All told, the 206 physics laureates lived or worked in 415 cities. The most frequented locales are Cambridge, Massachusetts; New York City; Princeton, New Jersey; Cambridge, UK; and Berkeley, California. Koshiba has traveled more among higher-education institutions, jobs, and sabbaticals than any of his fellow prizewinners; Becquerel and Pierre Curie stayed closest to home.

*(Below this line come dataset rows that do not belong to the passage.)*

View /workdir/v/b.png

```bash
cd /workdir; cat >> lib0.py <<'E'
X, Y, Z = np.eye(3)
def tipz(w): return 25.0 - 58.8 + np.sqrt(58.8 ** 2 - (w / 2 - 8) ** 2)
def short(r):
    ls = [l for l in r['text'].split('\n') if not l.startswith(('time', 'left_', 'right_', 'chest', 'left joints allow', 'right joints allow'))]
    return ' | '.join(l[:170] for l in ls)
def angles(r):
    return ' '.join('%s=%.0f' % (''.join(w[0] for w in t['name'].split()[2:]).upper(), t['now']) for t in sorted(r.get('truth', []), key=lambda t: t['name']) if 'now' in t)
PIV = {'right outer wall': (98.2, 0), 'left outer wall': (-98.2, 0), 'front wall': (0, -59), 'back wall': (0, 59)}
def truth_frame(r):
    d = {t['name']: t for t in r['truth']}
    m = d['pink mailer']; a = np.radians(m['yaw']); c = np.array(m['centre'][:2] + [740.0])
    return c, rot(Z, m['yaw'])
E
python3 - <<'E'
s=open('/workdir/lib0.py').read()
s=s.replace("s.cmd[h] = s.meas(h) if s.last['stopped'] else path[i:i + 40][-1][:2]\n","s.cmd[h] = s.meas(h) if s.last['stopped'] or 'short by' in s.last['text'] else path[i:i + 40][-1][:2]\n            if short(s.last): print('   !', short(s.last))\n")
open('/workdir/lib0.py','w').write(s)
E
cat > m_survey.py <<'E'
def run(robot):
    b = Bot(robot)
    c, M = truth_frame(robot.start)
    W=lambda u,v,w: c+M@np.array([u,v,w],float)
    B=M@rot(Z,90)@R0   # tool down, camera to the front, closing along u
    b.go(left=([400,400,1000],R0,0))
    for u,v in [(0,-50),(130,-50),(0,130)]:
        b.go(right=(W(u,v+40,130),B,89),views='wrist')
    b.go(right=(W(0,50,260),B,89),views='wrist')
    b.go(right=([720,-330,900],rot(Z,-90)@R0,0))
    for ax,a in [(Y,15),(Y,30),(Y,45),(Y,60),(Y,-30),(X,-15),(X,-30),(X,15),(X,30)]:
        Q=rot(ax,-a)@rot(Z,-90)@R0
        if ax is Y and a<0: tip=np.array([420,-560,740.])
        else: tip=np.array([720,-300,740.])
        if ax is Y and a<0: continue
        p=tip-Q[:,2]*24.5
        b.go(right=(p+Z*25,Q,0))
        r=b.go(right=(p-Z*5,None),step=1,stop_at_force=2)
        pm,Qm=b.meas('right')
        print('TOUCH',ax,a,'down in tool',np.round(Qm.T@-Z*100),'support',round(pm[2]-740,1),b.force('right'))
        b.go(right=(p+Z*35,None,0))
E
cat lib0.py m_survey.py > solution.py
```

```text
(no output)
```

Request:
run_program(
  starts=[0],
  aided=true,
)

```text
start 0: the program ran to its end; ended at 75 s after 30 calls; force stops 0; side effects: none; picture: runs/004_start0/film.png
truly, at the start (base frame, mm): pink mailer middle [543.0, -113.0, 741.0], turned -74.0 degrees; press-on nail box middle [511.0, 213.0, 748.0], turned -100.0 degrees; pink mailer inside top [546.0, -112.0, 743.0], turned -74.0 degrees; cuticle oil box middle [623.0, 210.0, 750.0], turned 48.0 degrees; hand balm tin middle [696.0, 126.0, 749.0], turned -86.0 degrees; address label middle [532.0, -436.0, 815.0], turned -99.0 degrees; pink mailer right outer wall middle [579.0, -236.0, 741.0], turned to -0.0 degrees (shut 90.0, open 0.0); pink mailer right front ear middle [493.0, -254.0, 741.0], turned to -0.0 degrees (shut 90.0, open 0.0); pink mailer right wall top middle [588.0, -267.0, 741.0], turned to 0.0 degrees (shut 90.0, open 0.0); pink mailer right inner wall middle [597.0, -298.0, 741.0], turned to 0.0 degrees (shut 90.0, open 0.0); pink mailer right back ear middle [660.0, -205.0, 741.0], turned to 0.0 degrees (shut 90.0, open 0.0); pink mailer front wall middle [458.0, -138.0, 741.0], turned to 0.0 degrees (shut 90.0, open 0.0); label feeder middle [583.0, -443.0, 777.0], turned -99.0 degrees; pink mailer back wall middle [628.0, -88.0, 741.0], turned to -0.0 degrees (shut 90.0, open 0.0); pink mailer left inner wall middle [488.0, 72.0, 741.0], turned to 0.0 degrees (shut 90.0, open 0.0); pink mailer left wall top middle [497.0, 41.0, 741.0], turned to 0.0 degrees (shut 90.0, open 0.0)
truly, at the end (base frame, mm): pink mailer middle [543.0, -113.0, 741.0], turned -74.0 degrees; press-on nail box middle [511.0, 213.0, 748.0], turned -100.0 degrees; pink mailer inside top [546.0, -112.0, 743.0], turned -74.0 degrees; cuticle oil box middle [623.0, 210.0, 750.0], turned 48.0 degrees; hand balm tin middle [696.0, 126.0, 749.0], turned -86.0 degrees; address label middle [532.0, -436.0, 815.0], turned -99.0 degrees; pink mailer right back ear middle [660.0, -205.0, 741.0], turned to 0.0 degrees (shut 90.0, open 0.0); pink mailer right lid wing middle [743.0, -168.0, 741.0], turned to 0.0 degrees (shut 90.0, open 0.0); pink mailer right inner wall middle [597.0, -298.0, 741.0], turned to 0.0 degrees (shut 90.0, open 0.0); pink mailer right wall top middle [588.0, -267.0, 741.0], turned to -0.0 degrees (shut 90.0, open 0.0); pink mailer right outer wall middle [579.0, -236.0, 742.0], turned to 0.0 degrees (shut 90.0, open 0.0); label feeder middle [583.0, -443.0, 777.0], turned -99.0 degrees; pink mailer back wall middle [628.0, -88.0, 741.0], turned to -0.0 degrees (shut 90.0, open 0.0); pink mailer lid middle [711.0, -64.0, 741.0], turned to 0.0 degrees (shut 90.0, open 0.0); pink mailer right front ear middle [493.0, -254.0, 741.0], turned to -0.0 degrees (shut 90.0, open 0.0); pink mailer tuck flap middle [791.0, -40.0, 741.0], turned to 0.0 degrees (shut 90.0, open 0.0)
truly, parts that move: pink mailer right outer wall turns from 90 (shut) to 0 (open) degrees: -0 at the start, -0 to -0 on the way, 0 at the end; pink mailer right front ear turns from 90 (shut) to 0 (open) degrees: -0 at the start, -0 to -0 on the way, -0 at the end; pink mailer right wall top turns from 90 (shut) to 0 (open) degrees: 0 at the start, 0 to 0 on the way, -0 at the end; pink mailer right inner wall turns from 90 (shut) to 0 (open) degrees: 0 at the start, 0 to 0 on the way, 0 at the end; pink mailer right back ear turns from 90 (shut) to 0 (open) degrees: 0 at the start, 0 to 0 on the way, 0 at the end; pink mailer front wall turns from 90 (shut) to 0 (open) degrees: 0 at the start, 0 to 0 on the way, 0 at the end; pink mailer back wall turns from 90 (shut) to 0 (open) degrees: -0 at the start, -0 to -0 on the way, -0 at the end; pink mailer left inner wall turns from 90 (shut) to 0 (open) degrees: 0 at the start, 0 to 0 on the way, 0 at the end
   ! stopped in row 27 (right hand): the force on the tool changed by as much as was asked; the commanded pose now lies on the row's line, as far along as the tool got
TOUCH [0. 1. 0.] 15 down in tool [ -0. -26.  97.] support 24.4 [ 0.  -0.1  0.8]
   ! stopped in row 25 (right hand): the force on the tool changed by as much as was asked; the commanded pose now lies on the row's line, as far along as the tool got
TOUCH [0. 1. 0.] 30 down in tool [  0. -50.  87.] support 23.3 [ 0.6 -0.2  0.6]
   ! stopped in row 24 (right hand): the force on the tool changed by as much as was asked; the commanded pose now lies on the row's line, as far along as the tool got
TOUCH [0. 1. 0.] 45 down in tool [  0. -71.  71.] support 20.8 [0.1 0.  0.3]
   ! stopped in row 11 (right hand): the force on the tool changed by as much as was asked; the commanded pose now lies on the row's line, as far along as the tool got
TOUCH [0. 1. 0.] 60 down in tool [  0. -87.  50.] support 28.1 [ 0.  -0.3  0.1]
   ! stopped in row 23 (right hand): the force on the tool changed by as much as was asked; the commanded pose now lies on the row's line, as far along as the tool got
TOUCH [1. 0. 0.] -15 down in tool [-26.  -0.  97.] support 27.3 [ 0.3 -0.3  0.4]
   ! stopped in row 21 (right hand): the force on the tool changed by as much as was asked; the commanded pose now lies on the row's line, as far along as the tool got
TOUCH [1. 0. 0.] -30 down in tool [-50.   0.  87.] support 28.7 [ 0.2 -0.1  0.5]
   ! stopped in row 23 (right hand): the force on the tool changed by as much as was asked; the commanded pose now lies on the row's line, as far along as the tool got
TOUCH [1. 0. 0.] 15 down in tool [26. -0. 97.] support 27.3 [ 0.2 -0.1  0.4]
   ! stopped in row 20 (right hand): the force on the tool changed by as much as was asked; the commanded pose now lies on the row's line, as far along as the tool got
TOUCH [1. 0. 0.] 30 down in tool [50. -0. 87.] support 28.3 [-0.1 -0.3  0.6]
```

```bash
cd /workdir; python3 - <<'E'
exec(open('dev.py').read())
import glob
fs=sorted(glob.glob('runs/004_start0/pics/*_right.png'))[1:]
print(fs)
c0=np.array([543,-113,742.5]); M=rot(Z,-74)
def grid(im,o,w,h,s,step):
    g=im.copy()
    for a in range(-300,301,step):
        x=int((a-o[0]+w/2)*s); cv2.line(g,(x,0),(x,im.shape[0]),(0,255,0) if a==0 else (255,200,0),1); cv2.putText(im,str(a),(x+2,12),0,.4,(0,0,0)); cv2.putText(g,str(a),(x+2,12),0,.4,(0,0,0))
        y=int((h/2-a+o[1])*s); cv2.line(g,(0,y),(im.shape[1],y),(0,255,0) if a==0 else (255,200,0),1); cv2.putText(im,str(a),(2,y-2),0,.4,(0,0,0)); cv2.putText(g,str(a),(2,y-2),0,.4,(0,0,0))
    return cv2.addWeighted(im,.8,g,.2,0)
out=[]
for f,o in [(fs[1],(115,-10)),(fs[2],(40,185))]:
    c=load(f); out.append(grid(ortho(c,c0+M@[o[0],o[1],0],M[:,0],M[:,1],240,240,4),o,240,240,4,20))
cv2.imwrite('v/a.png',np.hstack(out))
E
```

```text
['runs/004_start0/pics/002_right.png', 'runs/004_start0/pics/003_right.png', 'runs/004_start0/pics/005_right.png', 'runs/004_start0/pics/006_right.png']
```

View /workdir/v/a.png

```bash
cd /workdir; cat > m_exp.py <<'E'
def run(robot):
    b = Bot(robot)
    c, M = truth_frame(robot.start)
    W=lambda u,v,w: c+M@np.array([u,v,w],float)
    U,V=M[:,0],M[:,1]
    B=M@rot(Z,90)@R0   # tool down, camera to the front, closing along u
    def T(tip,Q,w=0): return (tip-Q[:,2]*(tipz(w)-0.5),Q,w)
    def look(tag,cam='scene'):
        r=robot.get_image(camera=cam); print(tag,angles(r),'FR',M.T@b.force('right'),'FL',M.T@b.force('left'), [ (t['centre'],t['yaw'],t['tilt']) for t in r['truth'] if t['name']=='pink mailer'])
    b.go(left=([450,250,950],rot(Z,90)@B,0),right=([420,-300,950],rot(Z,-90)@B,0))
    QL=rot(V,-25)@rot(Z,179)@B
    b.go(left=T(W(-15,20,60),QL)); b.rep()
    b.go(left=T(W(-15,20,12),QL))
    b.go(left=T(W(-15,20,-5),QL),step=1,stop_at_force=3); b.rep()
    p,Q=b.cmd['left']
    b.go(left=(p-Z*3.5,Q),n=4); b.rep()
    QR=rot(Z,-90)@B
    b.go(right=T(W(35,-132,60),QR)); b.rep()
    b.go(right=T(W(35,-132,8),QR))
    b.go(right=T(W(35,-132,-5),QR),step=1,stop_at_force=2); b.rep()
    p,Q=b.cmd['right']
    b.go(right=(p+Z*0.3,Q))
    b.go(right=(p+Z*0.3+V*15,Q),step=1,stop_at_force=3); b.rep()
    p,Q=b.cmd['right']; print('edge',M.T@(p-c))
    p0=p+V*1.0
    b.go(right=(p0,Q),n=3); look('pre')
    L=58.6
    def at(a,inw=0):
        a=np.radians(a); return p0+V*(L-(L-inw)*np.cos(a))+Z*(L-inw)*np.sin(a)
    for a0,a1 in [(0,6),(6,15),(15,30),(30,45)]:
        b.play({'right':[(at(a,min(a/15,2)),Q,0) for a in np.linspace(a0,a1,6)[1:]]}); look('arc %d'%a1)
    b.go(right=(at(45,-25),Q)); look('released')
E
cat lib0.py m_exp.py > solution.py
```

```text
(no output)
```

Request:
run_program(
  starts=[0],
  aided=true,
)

In exploring the laureates chronologically, the increasingly international reach of science is clear (see also Physics Today’s 2017 analysis of the geographic diversity of those nominated for the physics prize). And the effects of the world wars are apparent and long-lasting. Recipients including William Lawrence Bragg (1915 laureate) and Louis Néel (1970) were pulled away from their permanent positions for wartime work or military service. Albert Einstein (1921), James Franck (1925), and others were forced out of their jobs and fled their home countries as refugees. Many of the displaced never returned to their prewar homes: Ferdinand Braun (1909), for example, was traveling in the US at the outbreak of World War I and died in New York after several years of exile from his home in Strasbourg, France. Similarly, some recent laureates were children around the time of World War II and were forced to relocate with their families, and Arno Penzias (1978) was evacuated without his parents to the UK as part of the Kindertransport. Later this week, Physics Today will take a deeper look at the displacement of German scientists in the 1930s.